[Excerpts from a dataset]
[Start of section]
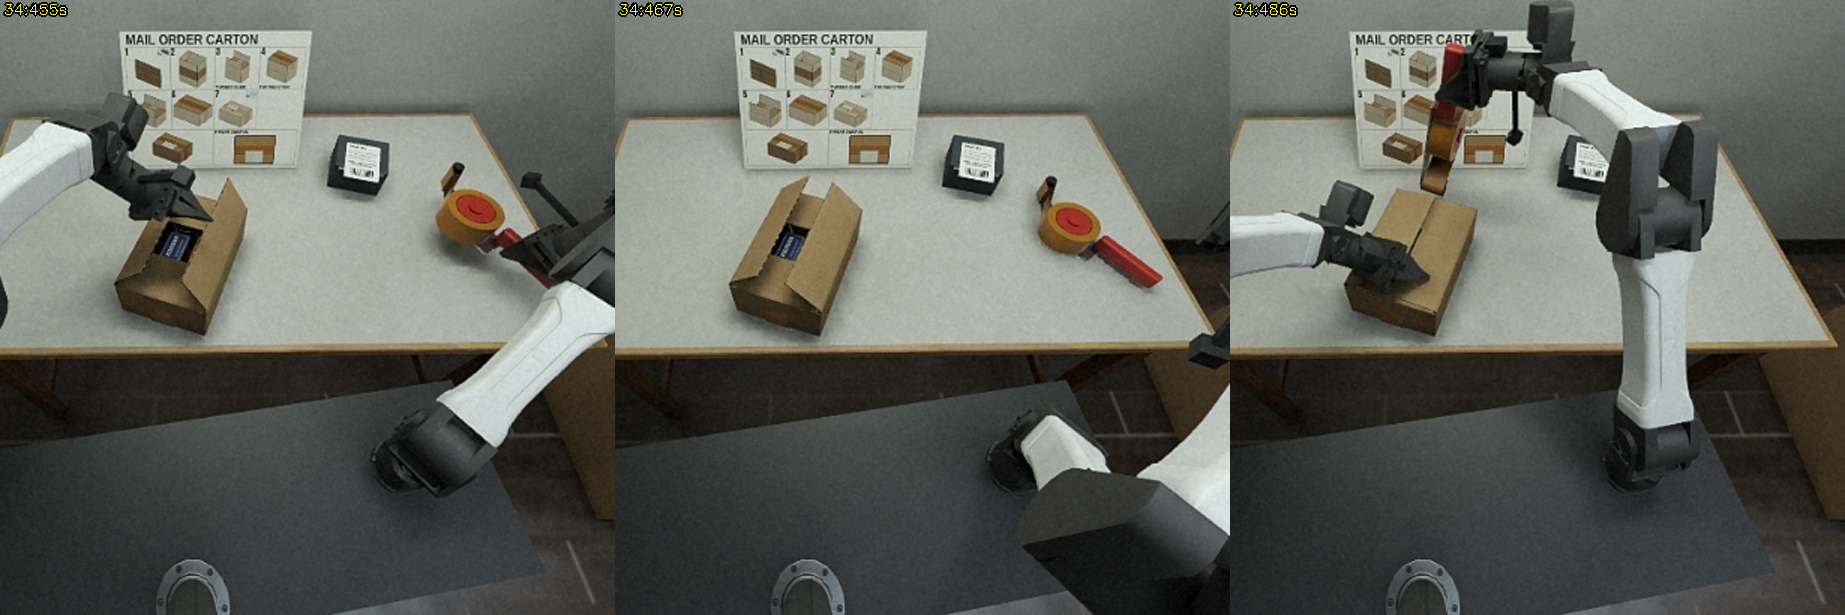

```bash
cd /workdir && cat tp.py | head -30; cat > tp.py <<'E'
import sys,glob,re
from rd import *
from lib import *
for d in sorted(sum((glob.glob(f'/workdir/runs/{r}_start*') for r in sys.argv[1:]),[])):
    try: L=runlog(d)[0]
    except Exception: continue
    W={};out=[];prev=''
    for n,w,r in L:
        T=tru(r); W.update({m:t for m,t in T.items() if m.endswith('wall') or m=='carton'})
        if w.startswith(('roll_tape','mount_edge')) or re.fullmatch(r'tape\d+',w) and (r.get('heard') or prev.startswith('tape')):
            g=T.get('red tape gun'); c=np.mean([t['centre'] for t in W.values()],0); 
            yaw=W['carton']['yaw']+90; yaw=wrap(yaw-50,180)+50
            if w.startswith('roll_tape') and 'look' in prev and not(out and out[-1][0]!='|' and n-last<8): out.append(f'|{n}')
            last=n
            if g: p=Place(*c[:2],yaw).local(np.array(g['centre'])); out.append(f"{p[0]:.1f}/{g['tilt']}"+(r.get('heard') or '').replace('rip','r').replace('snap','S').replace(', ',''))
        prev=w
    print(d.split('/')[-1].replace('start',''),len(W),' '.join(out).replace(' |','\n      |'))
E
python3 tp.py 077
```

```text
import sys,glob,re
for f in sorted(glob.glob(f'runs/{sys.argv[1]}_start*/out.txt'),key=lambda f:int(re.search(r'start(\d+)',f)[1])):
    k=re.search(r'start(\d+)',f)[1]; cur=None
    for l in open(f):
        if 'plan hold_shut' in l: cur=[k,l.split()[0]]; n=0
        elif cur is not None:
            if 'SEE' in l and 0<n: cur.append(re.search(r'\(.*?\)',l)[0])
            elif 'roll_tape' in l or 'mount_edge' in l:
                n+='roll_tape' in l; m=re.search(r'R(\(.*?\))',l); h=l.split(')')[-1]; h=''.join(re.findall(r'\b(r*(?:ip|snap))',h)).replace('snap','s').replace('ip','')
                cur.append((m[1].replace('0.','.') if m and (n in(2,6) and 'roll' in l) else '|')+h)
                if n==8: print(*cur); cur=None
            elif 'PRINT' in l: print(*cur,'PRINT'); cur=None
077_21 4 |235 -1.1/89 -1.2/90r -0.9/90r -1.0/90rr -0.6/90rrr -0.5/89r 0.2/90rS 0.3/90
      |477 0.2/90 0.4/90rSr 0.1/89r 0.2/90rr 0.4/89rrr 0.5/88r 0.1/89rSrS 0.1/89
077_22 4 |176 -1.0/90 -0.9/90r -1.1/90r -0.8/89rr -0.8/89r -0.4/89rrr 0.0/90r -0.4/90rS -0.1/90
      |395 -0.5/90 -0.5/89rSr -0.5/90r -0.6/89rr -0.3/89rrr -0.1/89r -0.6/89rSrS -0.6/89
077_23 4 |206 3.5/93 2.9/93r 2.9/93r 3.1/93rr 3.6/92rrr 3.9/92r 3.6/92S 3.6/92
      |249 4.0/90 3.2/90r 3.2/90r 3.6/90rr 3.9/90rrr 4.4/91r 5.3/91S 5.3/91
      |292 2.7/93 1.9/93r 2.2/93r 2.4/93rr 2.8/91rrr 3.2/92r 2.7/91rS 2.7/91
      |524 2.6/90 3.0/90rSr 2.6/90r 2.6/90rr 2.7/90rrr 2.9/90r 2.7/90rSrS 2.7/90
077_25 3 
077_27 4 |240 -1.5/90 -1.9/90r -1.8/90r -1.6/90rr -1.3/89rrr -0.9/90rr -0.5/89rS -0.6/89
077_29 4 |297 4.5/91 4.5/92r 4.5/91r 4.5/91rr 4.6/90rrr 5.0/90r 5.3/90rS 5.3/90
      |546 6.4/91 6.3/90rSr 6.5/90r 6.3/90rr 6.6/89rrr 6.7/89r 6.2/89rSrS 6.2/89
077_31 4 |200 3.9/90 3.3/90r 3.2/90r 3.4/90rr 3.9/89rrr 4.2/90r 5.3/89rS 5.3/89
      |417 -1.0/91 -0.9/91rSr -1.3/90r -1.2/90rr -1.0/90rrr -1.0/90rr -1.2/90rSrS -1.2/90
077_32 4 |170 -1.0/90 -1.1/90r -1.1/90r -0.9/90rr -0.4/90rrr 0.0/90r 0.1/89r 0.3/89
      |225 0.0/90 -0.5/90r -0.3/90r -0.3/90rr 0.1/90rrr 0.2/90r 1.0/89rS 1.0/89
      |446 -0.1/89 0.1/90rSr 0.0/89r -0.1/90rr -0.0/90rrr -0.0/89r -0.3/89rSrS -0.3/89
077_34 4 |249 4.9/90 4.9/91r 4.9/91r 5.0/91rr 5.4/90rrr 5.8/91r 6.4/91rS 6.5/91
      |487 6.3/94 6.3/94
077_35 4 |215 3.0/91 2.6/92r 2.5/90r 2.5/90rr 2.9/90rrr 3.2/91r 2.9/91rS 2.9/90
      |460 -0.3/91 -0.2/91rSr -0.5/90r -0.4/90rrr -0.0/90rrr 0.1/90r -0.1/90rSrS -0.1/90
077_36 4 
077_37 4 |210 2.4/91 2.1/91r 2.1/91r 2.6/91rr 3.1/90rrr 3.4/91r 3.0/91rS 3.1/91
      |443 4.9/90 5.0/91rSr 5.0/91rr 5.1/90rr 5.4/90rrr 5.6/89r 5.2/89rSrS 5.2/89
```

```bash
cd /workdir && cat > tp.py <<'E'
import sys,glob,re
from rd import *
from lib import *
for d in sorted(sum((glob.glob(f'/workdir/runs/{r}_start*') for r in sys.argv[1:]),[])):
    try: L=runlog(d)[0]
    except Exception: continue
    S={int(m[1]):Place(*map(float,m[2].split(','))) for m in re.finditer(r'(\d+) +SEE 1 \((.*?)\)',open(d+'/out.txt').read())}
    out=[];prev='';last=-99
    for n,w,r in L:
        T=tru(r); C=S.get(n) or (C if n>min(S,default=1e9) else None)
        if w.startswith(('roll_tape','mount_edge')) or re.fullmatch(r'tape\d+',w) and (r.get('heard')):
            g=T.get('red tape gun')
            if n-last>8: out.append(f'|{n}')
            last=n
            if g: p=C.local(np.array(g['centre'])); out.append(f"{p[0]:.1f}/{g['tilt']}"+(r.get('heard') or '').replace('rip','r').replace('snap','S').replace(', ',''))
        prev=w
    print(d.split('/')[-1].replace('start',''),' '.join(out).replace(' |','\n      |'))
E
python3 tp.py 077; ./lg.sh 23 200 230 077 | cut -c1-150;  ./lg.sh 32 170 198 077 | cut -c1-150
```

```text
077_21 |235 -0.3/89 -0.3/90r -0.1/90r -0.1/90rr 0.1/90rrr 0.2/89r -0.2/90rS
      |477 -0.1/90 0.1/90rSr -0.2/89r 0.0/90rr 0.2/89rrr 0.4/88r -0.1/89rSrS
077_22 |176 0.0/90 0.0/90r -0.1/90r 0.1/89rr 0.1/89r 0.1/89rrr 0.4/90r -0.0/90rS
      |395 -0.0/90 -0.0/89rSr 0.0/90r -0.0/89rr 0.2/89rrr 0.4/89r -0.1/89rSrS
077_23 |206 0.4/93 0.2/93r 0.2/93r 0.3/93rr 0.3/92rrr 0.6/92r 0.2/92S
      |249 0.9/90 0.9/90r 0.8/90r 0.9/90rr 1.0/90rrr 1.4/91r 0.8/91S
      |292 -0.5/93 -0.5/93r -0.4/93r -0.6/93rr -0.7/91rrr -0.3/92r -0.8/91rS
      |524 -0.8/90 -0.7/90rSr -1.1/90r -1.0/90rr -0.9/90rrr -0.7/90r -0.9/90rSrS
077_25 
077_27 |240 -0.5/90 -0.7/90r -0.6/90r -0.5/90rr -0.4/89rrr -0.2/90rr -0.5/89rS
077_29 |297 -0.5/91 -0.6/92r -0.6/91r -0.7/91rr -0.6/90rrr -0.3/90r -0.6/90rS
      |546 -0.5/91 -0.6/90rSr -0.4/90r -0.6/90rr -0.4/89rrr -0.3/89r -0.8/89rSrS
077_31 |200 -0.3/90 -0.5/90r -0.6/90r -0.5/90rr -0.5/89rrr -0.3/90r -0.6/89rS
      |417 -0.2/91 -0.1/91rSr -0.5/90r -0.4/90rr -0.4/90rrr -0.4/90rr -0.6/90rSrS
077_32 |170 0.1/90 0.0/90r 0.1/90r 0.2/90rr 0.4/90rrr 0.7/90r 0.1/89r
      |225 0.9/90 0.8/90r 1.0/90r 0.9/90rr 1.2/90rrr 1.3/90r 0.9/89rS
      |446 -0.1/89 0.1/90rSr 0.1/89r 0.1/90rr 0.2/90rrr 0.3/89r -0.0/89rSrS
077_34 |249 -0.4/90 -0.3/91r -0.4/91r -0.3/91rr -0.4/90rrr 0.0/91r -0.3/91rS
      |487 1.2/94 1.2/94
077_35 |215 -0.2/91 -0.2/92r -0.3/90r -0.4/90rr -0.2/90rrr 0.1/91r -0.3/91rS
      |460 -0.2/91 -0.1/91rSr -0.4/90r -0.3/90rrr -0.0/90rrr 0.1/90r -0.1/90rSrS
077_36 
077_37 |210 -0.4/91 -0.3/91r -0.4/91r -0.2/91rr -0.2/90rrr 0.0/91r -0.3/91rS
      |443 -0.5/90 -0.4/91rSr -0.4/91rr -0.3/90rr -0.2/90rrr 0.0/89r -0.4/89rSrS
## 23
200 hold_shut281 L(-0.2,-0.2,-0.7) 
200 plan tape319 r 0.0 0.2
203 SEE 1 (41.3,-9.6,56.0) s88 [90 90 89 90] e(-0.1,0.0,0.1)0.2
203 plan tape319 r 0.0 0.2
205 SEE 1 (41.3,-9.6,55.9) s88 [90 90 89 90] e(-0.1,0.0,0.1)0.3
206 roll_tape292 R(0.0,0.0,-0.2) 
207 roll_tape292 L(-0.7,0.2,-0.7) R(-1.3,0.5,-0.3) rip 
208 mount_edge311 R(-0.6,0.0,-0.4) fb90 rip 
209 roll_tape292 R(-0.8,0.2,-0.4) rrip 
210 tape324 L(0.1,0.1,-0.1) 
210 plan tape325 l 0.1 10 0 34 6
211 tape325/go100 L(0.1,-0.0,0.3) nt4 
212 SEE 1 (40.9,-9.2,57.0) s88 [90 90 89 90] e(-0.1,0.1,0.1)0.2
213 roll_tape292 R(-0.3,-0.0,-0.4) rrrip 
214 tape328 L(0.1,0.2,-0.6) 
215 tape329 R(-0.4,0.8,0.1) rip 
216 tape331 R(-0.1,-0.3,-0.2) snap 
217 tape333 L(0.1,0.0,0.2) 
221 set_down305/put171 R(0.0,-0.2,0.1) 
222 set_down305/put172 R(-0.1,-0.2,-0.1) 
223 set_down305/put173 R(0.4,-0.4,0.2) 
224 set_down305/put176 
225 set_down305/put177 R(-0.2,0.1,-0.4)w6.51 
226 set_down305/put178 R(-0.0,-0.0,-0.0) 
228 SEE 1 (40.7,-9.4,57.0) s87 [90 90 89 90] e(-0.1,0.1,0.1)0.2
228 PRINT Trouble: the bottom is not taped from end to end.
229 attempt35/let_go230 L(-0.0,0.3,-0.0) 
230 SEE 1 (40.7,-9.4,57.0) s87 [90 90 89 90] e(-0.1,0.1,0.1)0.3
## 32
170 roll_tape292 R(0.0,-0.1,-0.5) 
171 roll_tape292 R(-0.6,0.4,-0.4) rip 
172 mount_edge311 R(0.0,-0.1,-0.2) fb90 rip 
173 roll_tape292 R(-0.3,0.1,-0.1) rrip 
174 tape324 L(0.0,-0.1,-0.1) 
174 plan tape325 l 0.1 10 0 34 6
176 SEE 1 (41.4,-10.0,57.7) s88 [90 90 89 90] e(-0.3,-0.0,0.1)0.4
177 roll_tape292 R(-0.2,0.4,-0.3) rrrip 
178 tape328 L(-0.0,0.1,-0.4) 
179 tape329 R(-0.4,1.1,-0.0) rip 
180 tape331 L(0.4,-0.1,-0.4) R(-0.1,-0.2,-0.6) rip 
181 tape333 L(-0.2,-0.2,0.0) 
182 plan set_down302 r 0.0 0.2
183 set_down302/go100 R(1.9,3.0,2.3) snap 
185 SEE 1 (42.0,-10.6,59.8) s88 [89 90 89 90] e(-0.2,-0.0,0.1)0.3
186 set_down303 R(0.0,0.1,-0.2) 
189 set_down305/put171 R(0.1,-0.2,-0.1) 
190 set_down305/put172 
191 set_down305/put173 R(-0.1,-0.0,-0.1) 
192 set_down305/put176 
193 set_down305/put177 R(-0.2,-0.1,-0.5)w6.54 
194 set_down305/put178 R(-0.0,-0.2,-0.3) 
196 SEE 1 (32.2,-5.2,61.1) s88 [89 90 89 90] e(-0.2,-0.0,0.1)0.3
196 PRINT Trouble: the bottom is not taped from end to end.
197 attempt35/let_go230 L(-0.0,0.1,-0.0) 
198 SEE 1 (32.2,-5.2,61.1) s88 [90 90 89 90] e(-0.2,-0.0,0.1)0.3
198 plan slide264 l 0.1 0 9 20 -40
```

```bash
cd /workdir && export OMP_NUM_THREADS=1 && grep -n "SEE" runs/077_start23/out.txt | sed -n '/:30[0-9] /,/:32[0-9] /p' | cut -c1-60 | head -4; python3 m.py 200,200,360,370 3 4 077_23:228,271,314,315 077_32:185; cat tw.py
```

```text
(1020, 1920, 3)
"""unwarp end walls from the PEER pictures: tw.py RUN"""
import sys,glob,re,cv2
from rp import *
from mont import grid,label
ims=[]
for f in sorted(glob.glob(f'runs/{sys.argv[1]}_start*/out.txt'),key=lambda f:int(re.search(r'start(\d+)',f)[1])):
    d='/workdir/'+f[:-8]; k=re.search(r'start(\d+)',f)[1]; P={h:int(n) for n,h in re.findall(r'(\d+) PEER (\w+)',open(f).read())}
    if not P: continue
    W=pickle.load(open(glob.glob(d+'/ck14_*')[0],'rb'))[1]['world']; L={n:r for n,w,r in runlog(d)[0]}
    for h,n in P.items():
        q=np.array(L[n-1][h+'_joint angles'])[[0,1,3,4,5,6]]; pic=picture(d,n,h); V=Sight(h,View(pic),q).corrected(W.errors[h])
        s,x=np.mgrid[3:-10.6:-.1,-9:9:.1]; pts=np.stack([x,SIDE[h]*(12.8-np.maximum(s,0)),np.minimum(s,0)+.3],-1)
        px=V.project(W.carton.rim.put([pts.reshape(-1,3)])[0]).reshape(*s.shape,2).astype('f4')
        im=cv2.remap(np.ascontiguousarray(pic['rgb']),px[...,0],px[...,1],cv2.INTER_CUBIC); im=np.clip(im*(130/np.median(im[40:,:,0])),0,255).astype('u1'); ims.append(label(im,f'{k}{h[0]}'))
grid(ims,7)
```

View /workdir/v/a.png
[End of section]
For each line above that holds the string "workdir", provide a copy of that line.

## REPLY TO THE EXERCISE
cd /workdir && cat tp.py | head -30; cat > tp.py <<'E'
for d in sorted(sum((glob.glob(f'/workdir/runs/{r}_start*') for r in sys.argv[1:]),[])):
cd /workdir && cat > tp.py <<'E'
for d in sorted(sum((glob.glob(f'/workdir/runs/{r}_start*') for r in sys.argv[1:]),[])):
cd /workdir && export OMP_NUM_THREADS=1 && grep -n "SEE" runs/077_start23/out.txt | sed -n '/:30[0-9] /,/:32[0-9] /p' | cut -c1-60 | head -4; python3 m.py 200,200,360,370 3 4 077_23:228,271,314,315 077_32:185; cat tw.py
    d='/workdir/'+f[:-8]; k=re.search(r'start(\d+)',f)[1]; P={h:int(n) for n,h in re.findall(r'(\d+) PEER (\w+)',open(f).read())}
View /workdir/v/a.png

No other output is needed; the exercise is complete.